A proposal for the Dunedin City Council to sell Aurora Energy seems to be struggling to secure enough backing to go ahead.
However, Dunedin Mayor Jules Radich said the information-gathering process continued and he believed councillors had yet to decide how they would vote at a meeting next week.
Mr Radich said he expected a few minds might have been made up.
"A great many are not", he said.
The present council had demonstrated "a good degree of open-mindedness when it comes to difficult decisions".
Council staff have yet to present a report on the subject.
"It is a big decision", Mr Radich said.
"Everyone is taking it very seriously."
Aurora Energy owns and operates the electricity distribution networks for Dunedin, Central Otago, Wānaka and Queenstown.
Documents suggest the company could be expected to sell for more than $1billion.
The Otago Daily Times talked to five Dunedin city councillors yesterday to try to gauge sentiment ahead of the vote.
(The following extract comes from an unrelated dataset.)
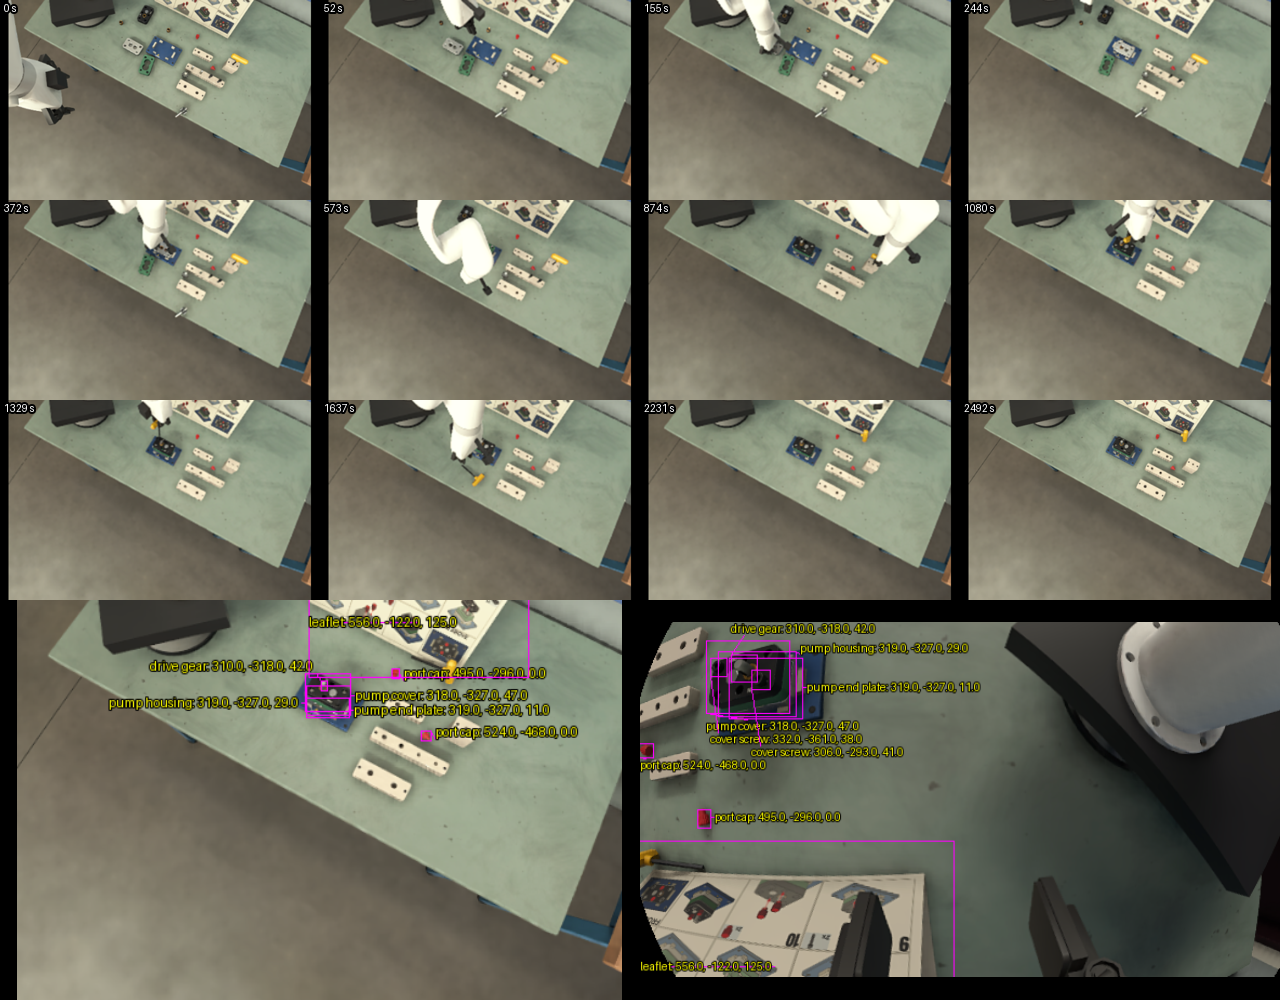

One felt the vote could be close, another believed the proposal was "dead in the water" and a third expected Aurora would be retained by the council by a margin of 10-5 or 11-4, assuming there is full attendance at the meeting and nobody abstains.
Eight votes would be enough to defeat the sale.
A councillor who had yet to make up their mind said the council had to weigh up public opinion and professional advice.
Another indicated the weight of public feedback would be difficult to set aside.
Cr Marie Laufiso was the only elected representative present at a meeting in March to vote against pitching a proposal to the public, while Cr Jim O’Malley was absent.
The vast majority of more than 700 public submissions were opposed to a possible sale and opposition during a hearing in May was emphatic.
There have since been workshops run by the council and by Dunedin City Holdings Ltd (DCHL), which had recommended a sale of Aurora.
Aurora is the largest trading company in the DCHL group, which is owned by the council.
Mr Radich told a public meeting in April selling Aurora could put the council on a sustainable footing.
Key reasons for the proposal to sell have included avoiding the need for the combined debt of the council and its companies increasing to fund Aurora’s substantial future capital requirements.
It has not paid a dividend to DCHL since 2017.
Reasons for retaining the company include that it is set to grow in value.